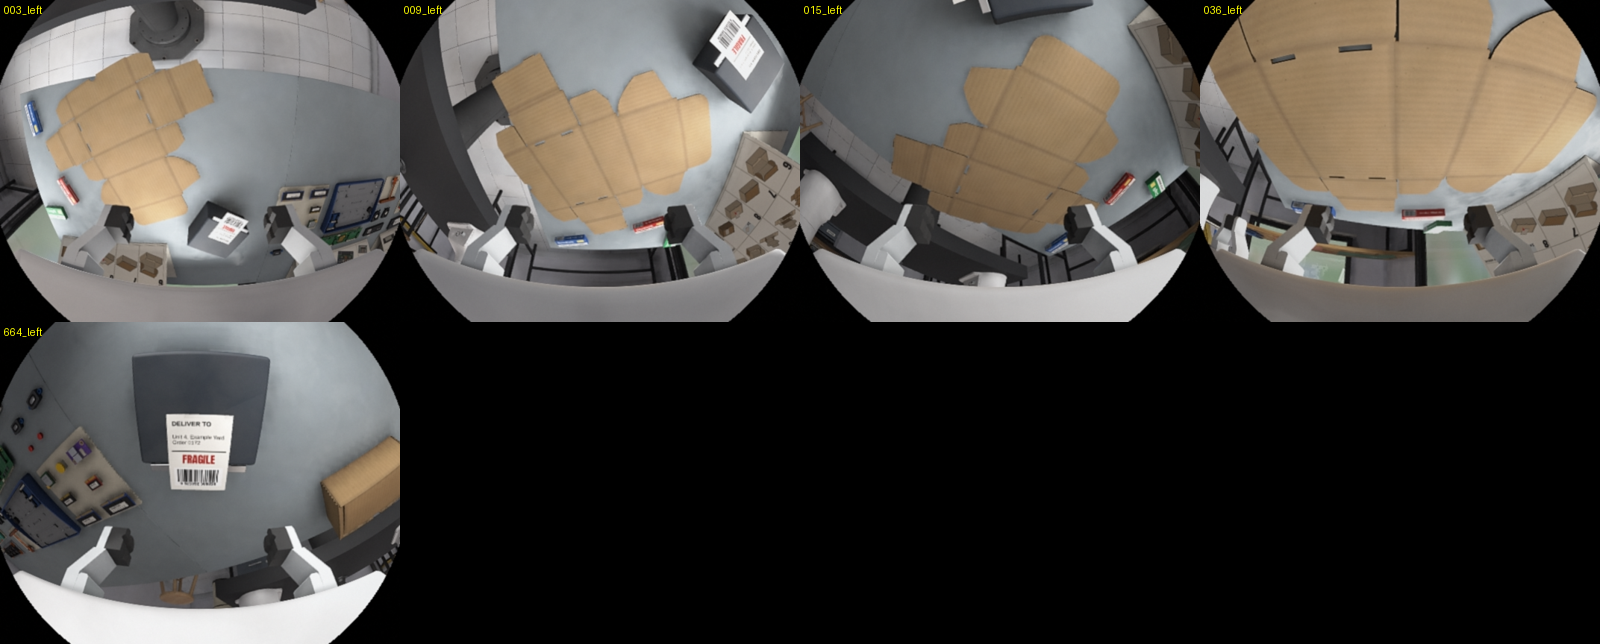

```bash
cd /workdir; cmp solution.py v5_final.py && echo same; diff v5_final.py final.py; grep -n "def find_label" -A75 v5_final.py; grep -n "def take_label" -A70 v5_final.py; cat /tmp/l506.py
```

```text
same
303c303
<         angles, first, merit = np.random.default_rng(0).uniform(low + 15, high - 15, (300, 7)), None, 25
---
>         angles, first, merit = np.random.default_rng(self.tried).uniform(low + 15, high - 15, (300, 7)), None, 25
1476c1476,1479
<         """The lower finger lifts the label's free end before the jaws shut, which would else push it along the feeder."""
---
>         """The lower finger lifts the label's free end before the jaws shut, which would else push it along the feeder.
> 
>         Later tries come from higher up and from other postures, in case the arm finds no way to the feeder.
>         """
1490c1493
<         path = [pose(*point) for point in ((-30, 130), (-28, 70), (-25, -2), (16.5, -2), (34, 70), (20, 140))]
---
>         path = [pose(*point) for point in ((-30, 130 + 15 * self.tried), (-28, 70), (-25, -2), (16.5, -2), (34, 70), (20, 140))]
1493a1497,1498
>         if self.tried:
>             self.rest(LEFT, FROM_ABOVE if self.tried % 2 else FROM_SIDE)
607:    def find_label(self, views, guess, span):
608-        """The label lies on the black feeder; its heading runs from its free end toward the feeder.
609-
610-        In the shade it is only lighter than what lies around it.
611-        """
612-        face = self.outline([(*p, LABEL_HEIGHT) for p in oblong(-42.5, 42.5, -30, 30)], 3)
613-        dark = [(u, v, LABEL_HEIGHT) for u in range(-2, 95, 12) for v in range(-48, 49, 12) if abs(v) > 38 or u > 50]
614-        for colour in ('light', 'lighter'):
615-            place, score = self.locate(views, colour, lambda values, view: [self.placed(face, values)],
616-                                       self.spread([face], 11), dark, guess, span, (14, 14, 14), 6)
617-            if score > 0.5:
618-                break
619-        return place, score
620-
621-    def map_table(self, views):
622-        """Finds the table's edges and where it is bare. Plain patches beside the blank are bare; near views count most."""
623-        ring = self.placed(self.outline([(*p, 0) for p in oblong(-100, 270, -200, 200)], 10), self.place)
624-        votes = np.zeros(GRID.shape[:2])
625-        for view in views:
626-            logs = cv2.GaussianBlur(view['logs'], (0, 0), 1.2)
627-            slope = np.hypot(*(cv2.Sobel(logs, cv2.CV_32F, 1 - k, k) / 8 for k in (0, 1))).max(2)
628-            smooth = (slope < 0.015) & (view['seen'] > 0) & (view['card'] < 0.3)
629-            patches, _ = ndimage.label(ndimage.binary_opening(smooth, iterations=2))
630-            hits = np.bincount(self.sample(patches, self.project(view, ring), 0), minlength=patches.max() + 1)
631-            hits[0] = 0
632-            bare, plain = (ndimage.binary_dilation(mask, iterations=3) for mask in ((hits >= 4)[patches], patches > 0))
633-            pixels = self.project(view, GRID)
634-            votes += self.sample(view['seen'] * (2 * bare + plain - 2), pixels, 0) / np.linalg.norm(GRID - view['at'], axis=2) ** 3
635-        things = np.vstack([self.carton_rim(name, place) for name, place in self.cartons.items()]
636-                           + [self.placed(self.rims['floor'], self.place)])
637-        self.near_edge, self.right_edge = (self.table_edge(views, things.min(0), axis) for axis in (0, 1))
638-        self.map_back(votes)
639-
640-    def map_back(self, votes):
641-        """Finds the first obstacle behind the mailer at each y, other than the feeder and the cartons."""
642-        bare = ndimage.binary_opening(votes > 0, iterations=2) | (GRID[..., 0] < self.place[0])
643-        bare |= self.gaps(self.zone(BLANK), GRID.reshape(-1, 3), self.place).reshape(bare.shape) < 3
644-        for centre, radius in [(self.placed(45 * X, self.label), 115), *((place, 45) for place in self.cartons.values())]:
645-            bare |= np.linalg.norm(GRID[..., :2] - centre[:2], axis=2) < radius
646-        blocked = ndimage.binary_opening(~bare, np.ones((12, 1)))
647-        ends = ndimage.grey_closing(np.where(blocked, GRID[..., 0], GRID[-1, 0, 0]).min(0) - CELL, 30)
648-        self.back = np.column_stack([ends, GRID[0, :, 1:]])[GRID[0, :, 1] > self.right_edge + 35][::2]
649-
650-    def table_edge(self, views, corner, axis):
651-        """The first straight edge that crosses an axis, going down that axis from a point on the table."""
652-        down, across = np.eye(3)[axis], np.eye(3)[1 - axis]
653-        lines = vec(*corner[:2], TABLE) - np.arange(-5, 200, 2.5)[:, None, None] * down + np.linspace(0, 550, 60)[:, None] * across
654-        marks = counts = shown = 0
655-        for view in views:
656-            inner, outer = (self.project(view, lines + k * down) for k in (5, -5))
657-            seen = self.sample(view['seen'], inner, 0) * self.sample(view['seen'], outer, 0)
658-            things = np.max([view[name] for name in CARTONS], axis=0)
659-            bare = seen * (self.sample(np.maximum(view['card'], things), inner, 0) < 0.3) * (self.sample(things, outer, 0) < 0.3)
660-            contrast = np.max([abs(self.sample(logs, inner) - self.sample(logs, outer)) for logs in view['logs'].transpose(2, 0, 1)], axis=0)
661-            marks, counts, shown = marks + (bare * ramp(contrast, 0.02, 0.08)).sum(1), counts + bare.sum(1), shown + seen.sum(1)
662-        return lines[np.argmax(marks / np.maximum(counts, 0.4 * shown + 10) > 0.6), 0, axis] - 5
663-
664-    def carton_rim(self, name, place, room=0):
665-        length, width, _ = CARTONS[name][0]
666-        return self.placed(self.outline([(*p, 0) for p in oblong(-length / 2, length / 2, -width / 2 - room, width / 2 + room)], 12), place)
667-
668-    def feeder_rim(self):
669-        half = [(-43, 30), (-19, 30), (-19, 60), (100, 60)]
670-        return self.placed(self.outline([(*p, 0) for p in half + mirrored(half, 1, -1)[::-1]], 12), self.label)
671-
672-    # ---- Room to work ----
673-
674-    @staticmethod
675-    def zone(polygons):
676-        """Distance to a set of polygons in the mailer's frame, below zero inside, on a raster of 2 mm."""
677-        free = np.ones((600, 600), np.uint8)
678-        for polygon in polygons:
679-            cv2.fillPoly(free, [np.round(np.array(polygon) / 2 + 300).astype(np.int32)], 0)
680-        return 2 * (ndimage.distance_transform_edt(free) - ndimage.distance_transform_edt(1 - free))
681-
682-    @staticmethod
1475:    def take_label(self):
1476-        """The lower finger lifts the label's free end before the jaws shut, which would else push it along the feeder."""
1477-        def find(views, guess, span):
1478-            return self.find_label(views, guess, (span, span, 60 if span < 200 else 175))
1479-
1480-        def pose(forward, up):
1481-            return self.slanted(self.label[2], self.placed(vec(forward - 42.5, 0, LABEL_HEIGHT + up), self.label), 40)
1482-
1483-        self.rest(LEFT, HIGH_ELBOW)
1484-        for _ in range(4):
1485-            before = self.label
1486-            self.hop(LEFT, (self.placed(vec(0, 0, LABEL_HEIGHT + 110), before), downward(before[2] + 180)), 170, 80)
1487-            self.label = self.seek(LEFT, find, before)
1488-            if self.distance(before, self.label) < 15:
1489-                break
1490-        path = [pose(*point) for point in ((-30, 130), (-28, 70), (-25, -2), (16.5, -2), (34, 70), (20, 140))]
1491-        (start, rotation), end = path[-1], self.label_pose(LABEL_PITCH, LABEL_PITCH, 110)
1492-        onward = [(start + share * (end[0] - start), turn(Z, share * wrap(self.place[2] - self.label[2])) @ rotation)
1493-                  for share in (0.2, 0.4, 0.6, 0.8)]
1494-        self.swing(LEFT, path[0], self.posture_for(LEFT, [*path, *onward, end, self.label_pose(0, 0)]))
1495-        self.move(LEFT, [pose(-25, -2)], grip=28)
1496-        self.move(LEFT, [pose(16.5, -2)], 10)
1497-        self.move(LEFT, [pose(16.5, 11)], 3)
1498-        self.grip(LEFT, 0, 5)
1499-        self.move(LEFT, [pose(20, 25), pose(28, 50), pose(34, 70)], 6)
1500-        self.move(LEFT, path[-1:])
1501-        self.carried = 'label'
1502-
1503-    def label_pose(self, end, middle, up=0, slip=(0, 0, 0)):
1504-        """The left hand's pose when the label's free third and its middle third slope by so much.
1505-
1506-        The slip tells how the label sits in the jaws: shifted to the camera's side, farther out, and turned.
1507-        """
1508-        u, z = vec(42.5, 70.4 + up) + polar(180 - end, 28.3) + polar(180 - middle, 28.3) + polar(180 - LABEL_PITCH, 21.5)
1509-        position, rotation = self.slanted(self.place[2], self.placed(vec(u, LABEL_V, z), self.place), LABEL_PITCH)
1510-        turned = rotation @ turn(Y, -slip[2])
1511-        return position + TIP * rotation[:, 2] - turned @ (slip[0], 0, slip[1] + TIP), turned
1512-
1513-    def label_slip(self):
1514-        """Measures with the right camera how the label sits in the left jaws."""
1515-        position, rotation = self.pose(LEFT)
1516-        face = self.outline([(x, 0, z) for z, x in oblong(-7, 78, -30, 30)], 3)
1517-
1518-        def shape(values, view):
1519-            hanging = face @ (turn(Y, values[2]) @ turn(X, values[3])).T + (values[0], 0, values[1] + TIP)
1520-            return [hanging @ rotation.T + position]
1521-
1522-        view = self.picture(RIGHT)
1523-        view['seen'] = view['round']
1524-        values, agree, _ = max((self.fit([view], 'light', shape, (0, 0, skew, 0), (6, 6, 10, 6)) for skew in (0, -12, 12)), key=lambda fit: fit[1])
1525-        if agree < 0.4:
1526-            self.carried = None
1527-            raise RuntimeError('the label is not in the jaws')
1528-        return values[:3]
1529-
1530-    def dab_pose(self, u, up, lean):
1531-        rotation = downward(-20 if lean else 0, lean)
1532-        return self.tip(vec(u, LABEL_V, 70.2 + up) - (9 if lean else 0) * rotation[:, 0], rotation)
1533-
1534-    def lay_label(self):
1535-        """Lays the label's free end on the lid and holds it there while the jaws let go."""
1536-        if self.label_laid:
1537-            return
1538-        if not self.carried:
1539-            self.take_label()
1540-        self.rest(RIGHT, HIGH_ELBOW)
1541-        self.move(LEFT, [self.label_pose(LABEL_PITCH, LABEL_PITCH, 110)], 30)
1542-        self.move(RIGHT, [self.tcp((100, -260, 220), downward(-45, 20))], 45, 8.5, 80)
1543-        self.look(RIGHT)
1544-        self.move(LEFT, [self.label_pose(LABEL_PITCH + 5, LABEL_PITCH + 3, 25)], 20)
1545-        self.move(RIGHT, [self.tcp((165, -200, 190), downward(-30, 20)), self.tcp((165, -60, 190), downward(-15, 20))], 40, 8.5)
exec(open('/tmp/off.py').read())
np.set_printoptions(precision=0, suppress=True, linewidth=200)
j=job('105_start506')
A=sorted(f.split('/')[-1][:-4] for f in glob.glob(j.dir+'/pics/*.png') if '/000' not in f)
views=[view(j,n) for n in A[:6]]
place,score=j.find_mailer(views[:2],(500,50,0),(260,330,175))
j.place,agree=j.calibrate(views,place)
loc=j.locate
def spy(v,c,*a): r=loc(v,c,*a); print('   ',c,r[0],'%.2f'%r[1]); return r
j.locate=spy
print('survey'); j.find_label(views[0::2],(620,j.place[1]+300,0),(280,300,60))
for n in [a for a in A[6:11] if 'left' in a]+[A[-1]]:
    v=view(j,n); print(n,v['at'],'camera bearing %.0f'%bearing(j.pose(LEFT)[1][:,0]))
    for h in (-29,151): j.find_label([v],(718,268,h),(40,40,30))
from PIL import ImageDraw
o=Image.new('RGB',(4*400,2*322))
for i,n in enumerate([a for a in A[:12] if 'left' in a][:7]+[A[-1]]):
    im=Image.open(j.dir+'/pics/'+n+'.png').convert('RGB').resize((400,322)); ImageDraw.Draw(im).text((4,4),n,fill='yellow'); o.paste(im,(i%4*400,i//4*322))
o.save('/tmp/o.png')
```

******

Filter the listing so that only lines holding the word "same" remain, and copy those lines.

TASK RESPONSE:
cd /workdir; cmp solution.py v5_final.py && echo same; diff v5_final.py final.py; grep -n "def find_label" -A75 v5_final.py; grep -n "def take_label" -A70 v5_final.py; cat /tmp/l506.py
same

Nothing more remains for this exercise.